Titan, the supercomputer that was awarded the number-one spot on the list of the world’s most powerful supercomputers Monday, was the result of a metamorphosis of its predecessor Jaguar. While being 10-times more powerful that Jaguar, Titan uses only 19% more power than its previous incarnation.

The supercomputer – belonging to the US Department of Energy’s (DoE’s) Oak Ridge National Laboratory (ORNL) in Oak Ridge, Tennessee – owes its energy efficiency gain to an atypical architecture, which uses graphics processing units (GPUs) to accelerate performance. GPUs – originally created to make video games run better – are slower than CPUs, but they can handle hundreds of calculations simultaneously, according to ORNL.

Titan, a Cray XK7 system, still has about 300,000 CPU cores, which it uses to guide simulations. But every node with a 16-core AMD Opteron 6200-series processor also has an Nvidia Tesla K20X GPU accelerator, doing the “heavy lifting”.

To get to the top of the new Top500 list (the regularly updated list of 500 most powerful computers), the system reached a speed of 17.59 petaflops. Theoretically, it can reach 27 petaflops (or 27 quadrillion calculations per second) using about 9MW of electricity.

Titan shares a data center with other supercomputers in a building designed to handle 25MW of power. Buddy Bland, project director of ORNL’s Leadership Computing Facility (the data center), said the facility’s electrical infrastructure had to be upgraded to accommodate the increase in power Titan required.

“We added an additional 3MW transformer to our facility and put in some additional switchboards,” he said.

Cooling did not need to be upgraded since the existing cooling system’s capacity had enough headroom to absorb the jump in demand. Titan consists of the same amount of racks as Jaguar did, cooled by the same EcoFlex liquid-cooling system by Cray.

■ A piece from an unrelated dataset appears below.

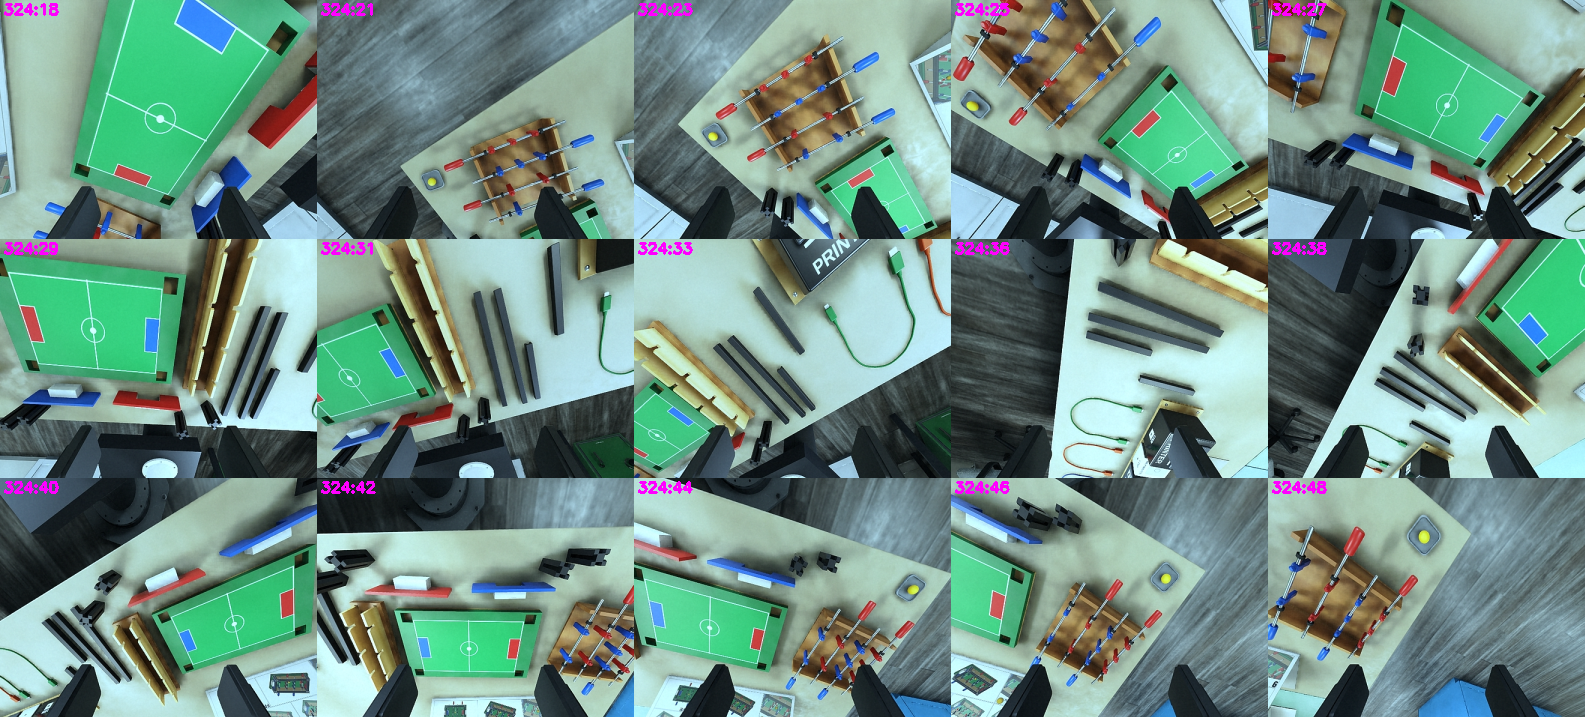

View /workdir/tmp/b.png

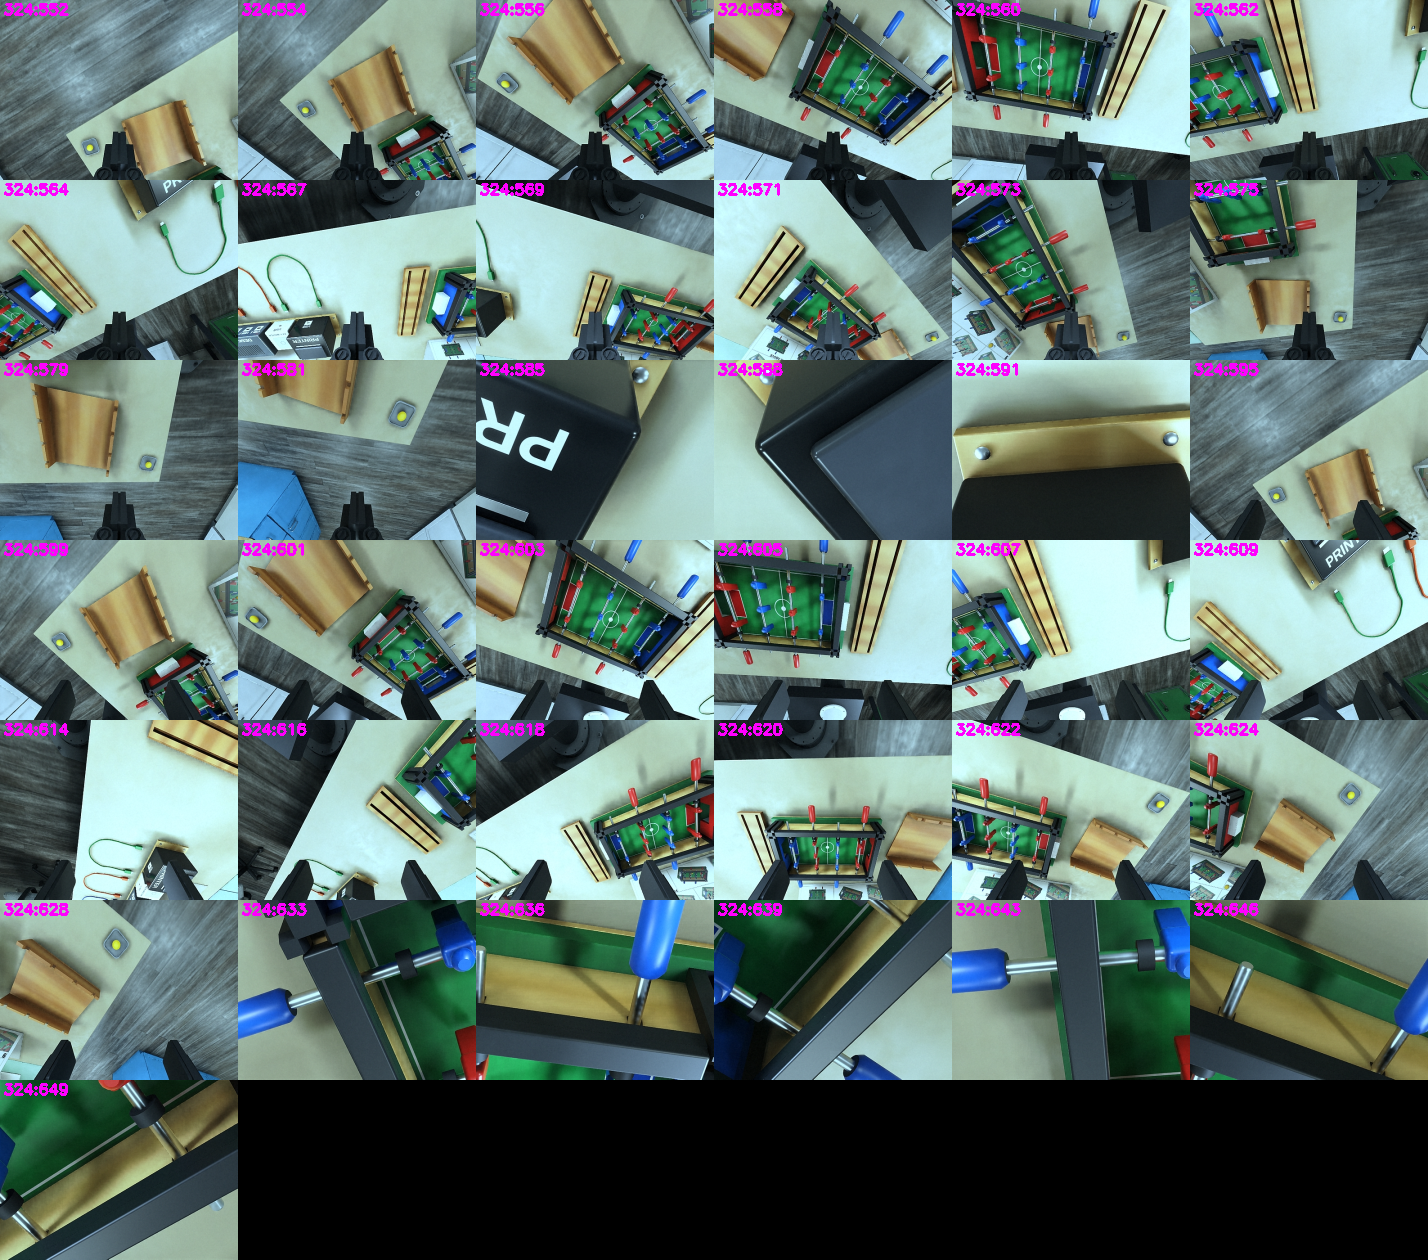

ORNL does not keep Titan on uninterruptible power supply (UPS). “Titan is not on UPS,” Bland said. “It doesn’t have to be. We don’t have a mission requirement that it never go down.”

There is about 1.5MW of UPS capacity in the building, however, to ensure that Titan’s 10-petabyte storage system does not go down. “That’s 10,000 drives. You don’t want all of those things crashing down.”

Also on UPS are the lab’s IT infrastructure and its network equipment. The network gear has a mission-critical uptime requirement since the lab serves as a hub for the DoE’s Energy Sciences Network (ESnet), which links other national laboratories, universities and research institutions.

Opportunities for this power-protection system to shine are rare, however. Since the lab was built in the early 1940s as part of the Manhattan Project, it has very robust utility infrastructure around it.

During the atomic-weapon-development project, the lab was home to a nuclear reactor that was used to demonstrate extraction of plutonium from enriched uranium.

Losing power to the site would have meant a several-month-long set-back for the project, Bland said. “And so the utility infrastructure was always designed to be extremely robust and have an enormous amount of power.”